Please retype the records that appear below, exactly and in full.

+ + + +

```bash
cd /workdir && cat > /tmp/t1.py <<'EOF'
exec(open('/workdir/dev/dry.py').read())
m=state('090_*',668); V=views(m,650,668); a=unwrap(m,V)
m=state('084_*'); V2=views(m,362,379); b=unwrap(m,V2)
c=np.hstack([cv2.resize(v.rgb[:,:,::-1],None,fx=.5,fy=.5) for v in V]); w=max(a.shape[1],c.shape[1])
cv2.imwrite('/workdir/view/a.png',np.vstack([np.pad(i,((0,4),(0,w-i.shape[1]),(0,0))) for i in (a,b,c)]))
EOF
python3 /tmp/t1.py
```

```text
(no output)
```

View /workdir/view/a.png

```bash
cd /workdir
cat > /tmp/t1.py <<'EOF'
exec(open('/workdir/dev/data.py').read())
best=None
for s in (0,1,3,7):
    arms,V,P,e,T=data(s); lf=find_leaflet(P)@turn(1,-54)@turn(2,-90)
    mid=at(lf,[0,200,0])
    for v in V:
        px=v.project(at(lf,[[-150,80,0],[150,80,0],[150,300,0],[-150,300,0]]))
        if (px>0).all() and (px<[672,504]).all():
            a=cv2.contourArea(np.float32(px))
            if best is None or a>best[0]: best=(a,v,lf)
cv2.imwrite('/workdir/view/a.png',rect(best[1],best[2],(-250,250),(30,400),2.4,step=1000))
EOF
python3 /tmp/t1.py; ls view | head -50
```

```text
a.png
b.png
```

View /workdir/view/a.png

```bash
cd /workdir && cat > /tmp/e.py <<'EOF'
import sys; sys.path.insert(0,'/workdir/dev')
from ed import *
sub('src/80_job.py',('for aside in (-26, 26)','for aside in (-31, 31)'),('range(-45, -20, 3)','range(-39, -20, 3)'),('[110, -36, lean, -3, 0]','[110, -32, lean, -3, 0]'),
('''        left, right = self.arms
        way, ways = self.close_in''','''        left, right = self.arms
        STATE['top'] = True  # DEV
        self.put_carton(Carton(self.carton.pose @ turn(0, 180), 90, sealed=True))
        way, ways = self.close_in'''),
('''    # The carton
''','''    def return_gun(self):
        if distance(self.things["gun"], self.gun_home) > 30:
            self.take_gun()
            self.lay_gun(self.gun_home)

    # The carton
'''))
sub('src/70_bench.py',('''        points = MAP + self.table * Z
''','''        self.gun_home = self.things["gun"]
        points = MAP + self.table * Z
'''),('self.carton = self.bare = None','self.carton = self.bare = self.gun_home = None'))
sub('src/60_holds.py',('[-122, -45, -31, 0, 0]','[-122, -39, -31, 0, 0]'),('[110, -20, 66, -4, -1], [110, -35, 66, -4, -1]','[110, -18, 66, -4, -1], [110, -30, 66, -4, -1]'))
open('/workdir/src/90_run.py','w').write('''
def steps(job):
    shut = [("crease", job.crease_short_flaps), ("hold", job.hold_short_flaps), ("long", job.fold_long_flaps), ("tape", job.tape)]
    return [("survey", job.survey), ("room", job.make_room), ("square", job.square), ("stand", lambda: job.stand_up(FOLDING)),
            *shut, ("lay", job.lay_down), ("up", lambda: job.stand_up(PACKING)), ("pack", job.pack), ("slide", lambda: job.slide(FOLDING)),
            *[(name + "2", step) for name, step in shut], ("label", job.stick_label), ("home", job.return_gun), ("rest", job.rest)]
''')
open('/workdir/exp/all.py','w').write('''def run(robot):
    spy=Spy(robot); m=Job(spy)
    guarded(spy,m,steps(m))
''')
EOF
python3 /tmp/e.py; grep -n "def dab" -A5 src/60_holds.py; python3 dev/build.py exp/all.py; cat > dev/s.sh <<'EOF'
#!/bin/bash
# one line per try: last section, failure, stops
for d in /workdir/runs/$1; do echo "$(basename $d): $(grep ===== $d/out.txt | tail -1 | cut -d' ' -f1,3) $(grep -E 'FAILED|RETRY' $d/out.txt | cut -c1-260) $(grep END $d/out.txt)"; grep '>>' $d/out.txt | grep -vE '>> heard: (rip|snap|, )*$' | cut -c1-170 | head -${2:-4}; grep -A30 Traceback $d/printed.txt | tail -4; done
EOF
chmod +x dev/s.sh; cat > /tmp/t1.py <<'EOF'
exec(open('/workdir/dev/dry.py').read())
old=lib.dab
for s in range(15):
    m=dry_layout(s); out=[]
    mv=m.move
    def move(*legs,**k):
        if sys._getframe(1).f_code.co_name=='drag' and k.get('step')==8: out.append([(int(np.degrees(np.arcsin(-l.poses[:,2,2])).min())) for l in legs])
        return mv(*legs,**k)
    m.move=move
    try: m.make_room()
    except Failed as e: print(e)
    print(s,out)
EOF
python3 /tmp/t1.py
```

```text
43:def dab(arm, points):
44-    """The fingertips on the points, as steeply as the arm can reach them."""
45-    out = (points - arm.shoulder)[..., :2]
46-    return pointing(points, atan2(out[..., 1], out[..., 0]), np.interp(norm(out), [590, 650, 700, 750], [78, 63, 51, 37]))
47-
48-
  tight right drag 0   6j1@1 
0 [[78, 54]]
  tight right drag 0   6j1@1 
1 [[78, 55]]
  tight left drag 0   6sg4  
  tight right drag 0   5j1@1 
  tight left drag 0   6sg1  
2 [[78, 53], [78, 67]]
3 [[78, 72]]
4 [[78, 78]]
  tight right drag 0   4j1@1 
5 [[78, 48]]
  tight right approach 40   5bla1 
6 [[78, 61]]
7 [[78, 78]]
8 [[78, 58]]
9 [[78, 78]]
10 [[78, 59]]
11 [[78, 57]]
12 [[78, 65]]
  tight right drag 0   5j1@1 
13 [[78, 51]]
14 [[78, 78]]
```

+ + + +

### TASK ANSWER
```bash
cd /workdir && cat > /tmp/t1.py <<'EOF'
exec(open('/workdir/dev/dry.py').read())
m=state('090_*',668); V=views(m,650,668); a=unwrap(m,V)
m=state('084_*'); V2=views(m,362,379); b=unwrap(m,V2)
c=np.hstack([cv2.resize(v.rgb[:,:,::-1],None,fx=.5,fy=.5) for v in V]); w=max(a.shape[1],c.shape[1])
cv2.imwrite('/workdir/view/a.png',np.vstack([np.pad(i,((0,4),(0,w-i.shape[1]),(0,0))) for i in (a,b,c)]))
EOF
python3 /tmp/t1.py
```

```text
(no output)
```

View /workdir/view/a.png

```bash
cd /workdir
cat > /tmp/t1.py <<'EOF'
exec(open('/workdir/dev/data.py').read())
best=None
for s in (0,1,3,7):
    arms,V,P,e,T=data(s); lf=find_leaflet(P)@turn(1,-54)@turn(2,-90)
    mid=at(lf,[0,200,0])
    for v in V:
        px=v.project(at(lf,[[-150,80,0],[150,80,0],[150,300,0],[-150,300,0]]))
        if (px>0).all() and (px<[672,504]).all():
            a=cv2.contourArea(np.float32(px))
            if best is None or a>best[0]: best=(a,v,lf)
cv2.imwrite('/workdir/view/a.png',rect(best[1],best[2],(-250,250),(30,400),2.4,step=1000))
EOF
python3 /tmp/t1.py; ls view | head -50
```

```text
a.png
b.png
```

View /workdir/view/a.png

```bash
cd /workdir && cat > /tmp/e.py <<'EOF'
import sys; sys.path.insert(0,'/workdir/dev')
from ed import *
sub('src/80_job.py',('for aside in (-26, 26)','for aside in (-31, 31)'),('range(-45, -20, 3)','range(-39, -20, 3)'),('[110, -36, lean, -3, 0]','[110, -32, lean, -3, 0]'),
('''        left, right = self.arms
        way, ways = self.close_in''','''        left, right = self.arms
        STATE['top'] = True  # DEV
        self.put_carton(Carton(self.carton.pose @ turn(0, 180), 90, sealed=True))
        way, ways = self.close_in'''),
('''    # The carton
''','''    def return_gun(self):
        if distance(self.things["gun"], self.gun_home) > 30:
            self.take_gun()
            self.lay_gun(self.gun_home)

    # The carton
'''))
sub('src/70_bench.py',('''        points = MAP + self.table * Z
''','''        self.gun_home = self.things["gun"]
        points = MAP + self.table * Z
'''),('self.carton = self.bare = None','self.carton = self.bare = self.gun_home = None'))
sub('src/60_holds.py',('[-122, -45, -31, 0, 0]','[-122, -39, -31, 0, 0]'),('[110, -20, 66, -4, -1], [110, -35, 66, -4, -1]','[110, -18, 66, -4, -1], [110, -30, 66, -4, -1]'))
open('/workdir/src/90_run.py','w').write('''
def steps(job):
    shut = [("crease", job.crease_short_flaps), ("hold", job.hold_short_flaps), ("long", job.fold_long_flaps), ("tape", job.tape)]
    return [("survey", job.survey), ("room", job.make_room), ("square", job.square), ("stand", lambda: job.stand_up(FOLDING)),
            *shut, ("lay", job.lay_down), ("up", lambda: job.stand_up(PACKING)), ("pack", job.pack), ("slide", lambda: job.slide(FOLDING)),
            *[(name + "2", step) for name, step in shut], ("label", job.stick_label), ("home", job.return_gun), ("rest", job.rest)]
''')
open('/workdir/exp/all.py','w').write('''def run(robot):
    spy=Spy(robot); m=Job(spy)
    guarded(spy,m,steps(m))
''')
EOF
python3 /tmp/e.py; grep -n "def dab" -A5 src/60_holds.py; python3 dev/build.py exp/all.py; cat > dev/s.sh <<'EOF'
#!/bin/bash
# one line per try: last section, failure, stops
for d in /workdir/runs/$1; do echo "$(basename $d): $(grep ===== $d/out.txt | tail -1 | cut -d' ' -f1,3) $(grep -E 'FAILED|RETRY' $d/out.txt | cut -c1-260) $(grep END $d/out.txt)"; grep '>>' $d/out.txt | grep -vE '>> heard: (rip|snap|, )*$' | cut -c1-170 | head -${2:-4}; grep -A30 Traceback $d/printed.txt | tail -4; done
EOF
chmod +x dev/s.sh; cat > /tmp/t1.py <<'EOF'
exec(open('/workdir/dev/dry.py').read())
old=lib.dab
for s in range(15):
    m=dry_layout(s); out=[]
    mv=m.move
    def move(*legs,**k):
        if sys._getframe(1).f_code.co_name=='drag' and k.get('step')==8: out.append([(int(np.degrees(np.arcsin(-l.poses[:,2,2])).min())) for l in legs])
        return mv(*legs,**k)
    m.move=move
    try: m.make_room()
    except Failed as e: print(e)
    print(s,out)
EOF
python3 /tmp/t1.py
```

```text
43:def dab(arm, points):
44-    """The fingertips on the points, as steeply as the arm can reach them."""
45-    out = (points - arm.shoulder)[..., :2]
46-    return pointing(points, atan2(out[..., 1], out[..., 0]), np.interp(norm(out), [590, 650, 700, 750], [78, 63, 51, 37]))
47-
48-
  tight right drag 0   6j1@1 
0 [[78, 54]]
  tight right drag 0   6j1@1 
1 [[78, 55]]
  tight left drag 0   6sg4  
  tight right drag 0   5j1@1 
  tight left drag 0   6sg1  
2 [[78, 53], [78, 67]]
3 [[78, 72]]
4 [[78, 78]]
  tight right drag 0   4j1@1 
5 [[78, 48]]
  tight right approach 40   5bla1 
6 [[78, 61]]
7 [[78, 78]]
8 [[78, 58]]
9 [[78, 78]]
10 [[78, 59]]
11 [[78, 57]]
12 [[78, 65]]
  tight right drag 0   5j1@1 
13 [[78, 51]]
14 [[78, 78]]
```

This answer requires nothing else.